I read a good Jimmy analysis post a while back on how important Jimmy’s pride is to him, and how he’ll back himself up when no one else will, often to his own detriment. And this is such a key part of his character, right. Jimmy doesn’t often withdraw or get all nervous and shy when bad shit happens to him, he gets louder and angry and all riled up about it. He projects his insecurities outwards and then picks battles over anything he perceives as an insult.
So it is strange how that seems to be… almost missing in third life.
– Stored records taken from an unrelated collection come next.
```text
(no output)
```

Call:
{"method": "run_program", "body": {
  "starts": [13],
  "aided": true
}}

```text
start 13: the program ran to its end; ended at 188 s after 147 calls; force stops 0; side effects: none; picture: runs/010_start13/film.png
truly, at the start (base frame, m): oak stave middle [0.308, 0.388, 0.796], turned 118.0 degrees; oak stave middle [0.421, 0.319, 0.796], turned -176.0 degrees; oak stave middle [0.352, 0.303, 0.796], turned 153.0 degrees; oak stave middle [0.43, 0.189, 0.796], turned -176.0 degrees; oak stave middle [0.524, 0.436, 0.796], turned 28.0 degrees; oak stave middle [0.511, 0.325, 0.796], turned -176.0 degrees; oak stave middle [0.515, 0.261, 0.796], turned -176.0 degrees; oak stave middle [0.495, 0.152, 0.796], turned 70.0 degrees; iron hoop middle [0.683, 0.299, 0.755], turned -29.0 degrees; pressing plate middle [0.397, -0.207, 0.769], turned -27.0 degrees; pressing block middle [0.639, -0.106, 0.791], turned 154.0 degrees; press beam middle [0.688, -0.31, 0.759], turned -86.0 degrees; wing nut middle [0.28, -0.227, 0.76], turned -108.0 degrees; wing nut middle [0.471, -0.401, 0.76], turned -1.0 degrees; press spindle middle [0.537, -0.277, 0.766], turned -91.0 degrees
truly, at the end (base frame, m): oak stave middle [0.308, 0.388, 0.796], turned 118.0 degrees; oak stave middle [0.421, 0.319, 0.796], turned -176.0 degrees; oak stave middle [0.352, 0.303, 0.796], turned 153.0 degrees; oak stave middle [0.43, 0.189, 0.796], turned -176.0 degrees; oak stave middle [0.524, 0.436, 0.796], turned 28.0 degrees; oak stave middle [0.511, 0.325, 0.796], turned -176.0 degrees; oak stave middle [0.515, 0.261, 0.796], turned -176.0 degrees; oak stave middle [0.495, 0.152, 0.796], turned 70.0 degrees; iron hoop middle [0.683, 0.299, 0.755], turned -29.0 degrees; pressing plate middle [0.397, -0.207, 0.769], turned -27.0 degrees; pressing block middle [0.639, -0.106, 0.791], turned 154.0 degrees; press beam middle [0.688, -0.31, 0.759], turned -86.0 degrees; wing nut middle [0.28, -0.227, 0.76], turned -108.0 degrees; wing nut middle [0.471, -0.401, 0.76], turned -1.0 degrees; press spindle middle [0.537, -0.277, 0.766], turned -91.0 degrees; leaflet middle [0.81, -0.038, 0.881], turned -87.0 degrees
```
In that series specifically, he withdraws more often than not, he fears making independent decisions, and he makes concessions he typically would rather make a stupid hill to die on than consider:
Joel and Martyn tell Jimmy they feel lied to, and Jimmy is quick to ask how he can make it up to them, agreeing to give them cows for free. Jimmy is threatened by Grian and Scar into giving up his diamond chestplate and he folds easily, then goes home to tell Scott he just “wasn’t thinking.” Jimmy gets blown up by Grian’s tnt trap and says the walls around the flower valley need to go up, he says he’s never leaving his house again, and after it’s all settled he’s afraid to even walk home without Scott.
Honestly the only time he ever picks a fight in true Jimmy fashion is in Episode 1 with Martyn over some stupid sign placement, and then with the red army negotiations when he burned the banner— but that, notably, wasn’t a personal pride thing! It was a very Jimmy way to go about it, but he got defensive because he thought they were going to hurt Scott, and spitting in their faces was the best way he knew how to protect him (as this is how Jimmy typically protects himself).
He’s just very tame, overall. Defanged. He doesn’t stand up for himself like he usually does.
And yknow. If I had to take just. A personal guess as to why that is. I think the difference primarily stems from 3l!Jimmy’s tendency to take on personal blame for things that aren’t even his fault. A Jimmy character feeling bad about the things he’s done isn’t new, he often does do regrettable things, but what sets 3l!Jimmy apart is that he excessively self blames for what are often unsubstantiated reasons.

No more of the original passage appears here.